Madsen, C.J., and Alexander, Sanders, Chambers, Owens, Fairhurst, J.M. Johnson, and Stephens, JJ., concur.

 Another plaintiff, Colleen Myers, was a party to this case. She and Forbes had the same attorney at the outset of the case, and together they terminated the services of that lawyer and retained Schultz. Because Ms. Myers is not involved in this fee dispute, however, she will not be discussed as a party to the case.

 The total of the separate amounts listed by the court is $5,665,176.77. The court originally entered an erroneous amount under “taxable consequences,” CP at 372; it subsequently entered a judgment nunc pro tunc in which the figure was corrected. CP at 382.

 Settlement discussion between Forbes and Schultz was contentious, especially with respect to which contingency percentage would apply if the case settled, 40 percent (settlement) or 44 percent (judgment). Here, the language of the fee agreement was ambiguous as to the factual scenario of reaching settlement after a judgment was obtained.

 The trial court entered 100 findings and conclusions at the end of the hearing.

 In its judgment summary, the trial court outlined all of the monetary awards Forbes was to receive.

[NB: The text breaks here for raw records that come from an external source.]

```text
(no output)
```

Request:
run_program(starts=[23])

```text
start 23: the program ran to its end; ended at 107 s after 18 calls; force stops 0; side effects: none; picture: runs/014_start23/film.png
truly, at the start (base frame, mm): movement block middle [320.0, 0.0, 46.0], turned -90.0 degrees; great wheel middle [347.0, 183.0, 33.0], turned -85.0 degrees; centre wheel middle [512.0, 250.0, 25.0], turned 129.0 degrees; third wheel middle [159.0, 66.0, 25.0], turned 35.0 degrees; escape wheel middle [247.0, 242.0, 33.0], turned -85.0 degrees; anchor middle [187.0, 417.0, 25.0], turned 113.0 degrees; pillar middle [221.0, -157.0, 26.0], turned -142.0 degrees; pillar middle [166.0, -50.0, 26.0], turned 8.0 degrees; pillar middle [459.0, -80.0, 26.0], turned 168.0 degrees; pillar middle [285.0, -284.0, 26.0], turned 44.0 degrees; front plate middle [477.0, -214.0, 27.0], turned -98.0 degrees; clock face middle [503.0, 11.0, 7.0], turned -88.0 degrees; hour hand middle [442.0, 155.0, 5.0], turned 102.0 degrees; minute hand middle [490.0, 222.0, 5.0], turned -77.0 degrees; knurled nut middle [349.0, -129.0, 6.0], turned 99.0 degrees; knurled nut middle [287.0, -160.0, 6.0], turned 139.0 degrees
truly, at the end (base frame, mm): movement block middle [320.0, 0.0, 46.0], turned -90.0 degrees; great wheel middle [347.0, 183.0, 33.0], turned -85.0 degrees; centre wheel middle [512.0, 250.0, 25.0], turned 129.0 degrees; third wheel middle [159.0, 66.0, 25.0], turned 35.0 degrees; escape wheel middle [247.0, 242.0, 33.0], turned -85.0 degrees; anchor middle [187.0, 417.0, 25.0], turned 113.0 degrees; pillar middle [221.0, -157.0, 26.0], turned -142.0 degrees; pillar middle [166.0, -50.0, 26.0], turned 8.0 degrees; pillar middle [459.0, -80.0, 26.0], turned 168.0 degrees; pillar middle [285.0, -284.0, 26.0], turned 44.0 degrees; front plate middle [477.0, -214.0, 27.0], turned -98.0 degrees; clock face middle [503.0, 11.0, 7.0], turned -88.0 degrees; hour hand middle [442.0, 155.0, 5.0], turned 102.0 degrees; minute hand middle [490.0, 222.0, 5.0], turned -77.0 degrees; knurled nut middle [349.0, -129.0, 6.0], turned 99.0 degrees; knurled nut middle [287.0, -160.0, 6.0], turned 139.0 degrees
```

CP at 382-91. These awards, the total of which is $5,655,176.77, included the following: the principal judgment ($4 million); interest on principal judgment ($270,890); taxable consequences ($759,893); attorney fees and costs for first attorney ($35,279); attorney fees for Schultz ($504,736.89); and attorney costs for Schultz ($84,377.88). The trial court also awarded Schultz prejudgment interest, hut the court did not calculate that amount or include the total in its judgment summaries.

 That the funds were paid into the court registry in this lawsuit between Forbes and ABM, instead of in a new interpleader suit under ROW 4.08.160, has no bearing on our analysis.

 RCW 36.48.090 reads in relevant part as follows:
Whenever the clerk of the superior court has funds held in trust for any litigant or for any purpose, they shall be deposited in a separate fund designated “clerk’s trust fund,” and shall not be commingled with any public funds____The clerk may invest the funds in any of the investments authorized by RCW 36.29.020. The clerk shall place the income from such investments in the county current expense fund to be used by the county for general county purposes unless: (1) The funds being held in trust in a particular matter are two thousand dollars or more, and (2) a litigant in the matter has filed a written request that such investment be made of the funds being held in trust.